- Theatrical release poster
- Directed by: Jeremy Gardner; Christian Stella;
- Written by: Jeremy Gardner
- Produced by: Justin Benson; Arvind Harinath; David Lawson Jr.; Aaron Moorhead;
- Starring: Jeremy Gardner; Brea Grant; Henry Zebrowski; Justin Benson; Ashley Song; Nicola Masciotra; Keith Arbuthnot;
- Production companies: Rustic Films Kavya Films
- Distributed by: Cranked Up Films
- Release dates: April 26, 2019 (Tribeca); February 14, 2020 (United States);
- Running time: 83 minutes
- Country: United States
- Language: English

= After Midnight (2019 film) =

After Midnight (formerly titled Something Else) is a 2019 American romantic monster film directed by Jeremy Gardner and Christian Stella and starring Jeremy Gardner and Brea Grant. The film follows Hank after his longtime girlfriend Abby leaves town unannounced, as he discovers that a mysterious creature has begun stalking him every night.

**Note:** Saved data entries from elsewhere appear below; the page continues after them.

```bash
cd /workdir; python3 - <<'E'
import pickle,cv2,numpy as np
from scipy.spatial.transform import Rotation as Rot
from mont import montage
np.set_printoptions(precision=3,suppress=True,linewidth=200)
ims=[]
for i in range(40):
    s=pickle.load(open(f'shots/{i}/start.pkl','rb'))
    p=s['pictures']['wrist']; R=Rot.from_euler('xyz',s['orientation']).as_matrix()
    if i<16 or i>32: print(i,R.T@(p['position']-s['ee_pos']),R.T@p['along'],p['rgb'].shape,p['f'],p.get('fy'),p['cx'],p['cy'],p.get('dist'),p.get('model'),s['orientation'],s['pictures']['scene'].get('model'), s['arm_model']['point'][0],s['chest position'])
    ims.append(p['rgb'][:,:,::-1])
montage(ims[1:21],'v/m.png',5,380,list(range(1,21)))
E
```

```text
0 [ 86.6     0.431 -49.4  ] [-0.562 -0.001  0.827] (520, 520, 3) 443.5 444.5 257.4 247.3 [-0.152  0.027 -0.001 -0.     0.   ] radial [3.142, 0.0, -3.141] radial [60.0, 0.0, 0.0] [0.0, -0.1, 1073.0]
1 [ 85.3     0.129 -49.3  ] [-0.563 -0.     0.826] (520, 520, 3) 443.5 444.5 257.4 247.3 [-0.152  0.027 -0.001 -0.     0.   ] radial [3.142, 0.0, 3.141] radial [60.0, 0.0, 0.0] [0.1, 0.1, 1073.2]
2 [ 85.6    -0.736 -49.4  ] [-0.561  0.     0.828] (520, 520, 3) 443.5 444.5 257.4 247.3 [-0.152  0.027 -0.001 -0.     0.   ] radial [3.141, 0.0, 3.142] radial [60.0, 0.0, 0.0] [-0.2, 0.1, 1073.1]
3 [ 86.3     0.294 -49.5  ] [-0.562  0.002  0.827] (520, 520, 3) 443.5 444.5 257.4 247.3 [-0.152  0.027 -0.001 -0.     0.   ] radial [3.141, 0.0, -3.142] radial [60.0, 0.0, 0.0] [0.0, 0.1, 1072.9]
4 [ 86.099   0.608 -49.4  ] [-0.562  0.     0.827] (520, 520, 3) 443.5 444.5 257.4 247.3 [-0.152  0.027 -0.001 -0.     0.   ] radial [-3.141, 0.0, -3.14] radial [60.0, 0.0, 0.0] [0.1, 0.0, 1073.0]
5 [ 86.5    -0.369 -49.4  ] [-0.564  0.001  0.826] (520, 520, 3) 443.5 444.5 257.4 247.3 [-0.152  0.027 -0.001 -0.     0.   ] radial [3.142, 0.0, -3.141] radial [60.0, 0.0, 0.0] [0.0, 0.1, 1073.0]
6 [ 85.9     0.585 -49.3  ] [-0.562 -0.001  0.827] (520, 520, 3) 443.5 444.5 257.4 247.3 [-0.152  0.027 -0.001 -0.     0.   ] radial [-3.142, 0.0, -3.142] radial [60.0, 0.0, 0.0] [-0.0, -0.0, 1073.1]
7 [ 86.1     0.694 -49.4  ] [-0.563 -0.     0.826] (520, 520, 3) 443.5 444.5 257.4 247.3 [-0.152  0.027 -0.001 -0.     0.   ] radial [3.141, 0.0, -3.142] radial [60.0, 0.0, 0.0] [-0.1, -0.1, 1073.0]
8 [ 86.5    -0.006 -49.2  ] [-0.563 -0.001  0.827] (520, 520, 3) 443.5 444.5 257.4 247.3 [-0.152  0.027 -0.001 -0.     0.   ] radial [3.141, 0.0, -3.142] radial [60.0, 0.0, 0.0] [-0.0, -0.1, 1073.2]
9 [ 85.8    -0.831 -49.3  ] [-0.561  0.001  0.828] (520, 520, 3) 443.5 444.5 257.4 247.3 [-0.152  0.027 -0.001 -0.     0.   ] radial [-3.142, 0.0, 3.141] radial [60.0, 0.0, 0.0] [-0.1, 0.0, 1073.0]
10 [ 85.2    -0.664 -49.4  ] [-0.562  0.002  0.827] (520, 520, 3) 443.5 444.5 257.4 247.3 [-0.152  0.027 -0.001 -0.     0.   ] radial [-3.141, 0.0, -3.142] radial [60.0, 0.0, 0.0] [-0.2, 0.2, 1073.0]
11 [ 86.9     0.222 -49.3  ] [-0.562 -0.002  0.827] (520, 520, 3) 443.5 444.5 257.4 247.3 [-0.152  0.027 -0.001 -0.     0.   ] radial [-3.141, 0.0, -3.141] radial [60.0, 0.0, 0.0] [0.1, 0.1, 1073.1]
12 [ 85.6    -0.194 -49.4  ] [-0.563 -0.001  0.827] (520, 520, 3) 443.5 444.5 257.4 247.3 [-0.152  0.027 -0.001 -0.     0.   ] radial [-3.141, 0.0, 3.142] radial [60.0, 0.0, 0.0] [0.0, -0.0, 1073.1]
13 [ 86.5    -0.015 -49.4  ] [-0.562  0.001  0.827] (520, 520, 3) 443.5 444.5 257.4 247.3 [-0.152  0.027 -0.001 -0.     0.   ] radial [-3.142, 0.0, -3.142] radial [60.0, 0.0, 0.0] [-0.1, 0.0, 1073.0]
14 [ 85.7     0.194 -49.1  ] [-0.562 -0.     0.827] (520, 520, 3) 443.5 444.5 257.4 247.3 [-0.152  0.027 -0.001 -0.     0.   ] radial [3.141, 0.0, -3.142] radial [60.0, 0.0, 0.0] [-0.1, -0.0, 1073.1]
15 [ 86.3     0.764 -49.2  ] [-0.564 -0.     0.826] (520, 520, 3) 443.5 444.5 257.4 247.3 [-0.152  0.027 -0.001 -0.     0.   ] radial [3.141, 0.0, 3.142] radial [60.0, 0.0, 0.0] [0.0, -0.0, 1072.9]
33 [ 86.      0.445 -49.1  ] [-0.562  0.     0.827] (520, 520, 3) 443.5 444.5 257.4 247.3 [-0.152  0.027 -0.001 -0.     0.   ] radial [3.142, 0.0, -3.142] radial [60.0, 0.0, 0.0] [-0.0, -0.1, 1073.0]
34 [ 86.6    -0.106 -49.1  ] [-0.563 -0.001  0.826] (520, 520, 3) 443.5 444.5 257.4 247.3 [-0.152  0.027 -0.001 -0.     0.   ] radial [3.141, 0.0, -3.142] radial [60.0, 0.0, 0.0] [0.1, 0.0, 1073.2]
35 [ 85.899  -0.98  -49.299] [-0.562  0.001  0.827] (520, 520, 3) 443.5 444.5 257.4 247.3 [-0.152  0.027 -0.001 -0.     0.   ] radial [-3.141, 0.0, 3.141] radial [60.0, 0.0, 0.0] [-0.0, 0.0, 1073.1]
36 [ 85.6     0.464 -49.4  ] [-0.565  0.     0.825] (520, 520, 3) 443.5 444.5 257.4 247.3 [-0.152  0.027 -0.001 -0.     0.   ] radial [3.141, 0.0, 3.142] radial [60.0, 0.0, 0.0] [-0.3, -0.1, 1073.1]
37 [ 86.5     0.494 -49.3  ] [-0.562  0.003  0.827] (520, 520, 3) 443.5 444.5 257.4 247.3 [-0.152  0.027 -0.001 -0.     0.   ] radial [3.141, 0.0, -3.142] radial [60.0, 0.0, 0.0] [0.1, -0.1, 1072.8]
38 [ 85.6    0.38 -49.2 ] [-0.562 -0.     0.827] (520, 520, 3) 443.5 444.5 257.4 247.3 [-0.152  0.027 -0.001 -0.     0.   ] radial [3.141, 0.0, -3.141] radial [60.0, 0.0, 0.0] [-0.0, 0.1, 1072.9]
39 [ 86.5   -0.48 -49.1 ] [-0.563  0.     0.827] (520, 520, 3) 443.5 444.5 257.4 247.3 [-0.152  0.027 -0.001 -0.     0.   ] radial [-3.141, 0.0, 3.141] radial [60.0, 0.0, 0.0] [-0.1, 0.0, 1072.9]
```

After Midnight premiered at the Tribeca Film Festival on April 26, 2019, under its former title Something Else. It was released in limited theaters and VOD platforms in the United States through Cranked Up Films on Feb 14, 2020.

==Plot==
After a ten-year relationship, Hank's girlfriend leaves him. He spends his days in melancholy, but a terrible creature begins to come to his house at nights and scratches his door with obviously unkind intentions. Hank tries to confront the monster, simultaneously recalling a collapsed relationship and trying to understand what went wrong with it.

==Cast==
- Jeremy Gardner as Hank
- Brea Grant as Abby
- Henry Zebrowski as Wade
- Justin Benson as Shane
- Ashley Song as Jess
- Nicola Masciotra as Pam
- Taylor Zaudtke as Jane
- Keith Arbuthnot as the Creature

==Critical reception==
After Midnight received positive reviews from critics. Review aggregator Rotten Tomatoes reports a rating of based on reviews, with an average rating of . The website's critics consensus reads: "Part creature feature, part romance, After Midnight somehow manages to combine its disparate ingredients and come up with something special."

Kristy Strouse at Film Inquiry praised the film, writing, "There’s an honesty in [After Midnight] that makes this man against (his) monsters story one that’ll give you deep meaning, beautiful cinematography, and just the right amount of WTF." Jennie Kermode at Eye for Film gave the film 4.5 out of 5 stars, describing it as a "winsome tale of thirtysomething angst, romance and existential terror [...] beautifully written and played."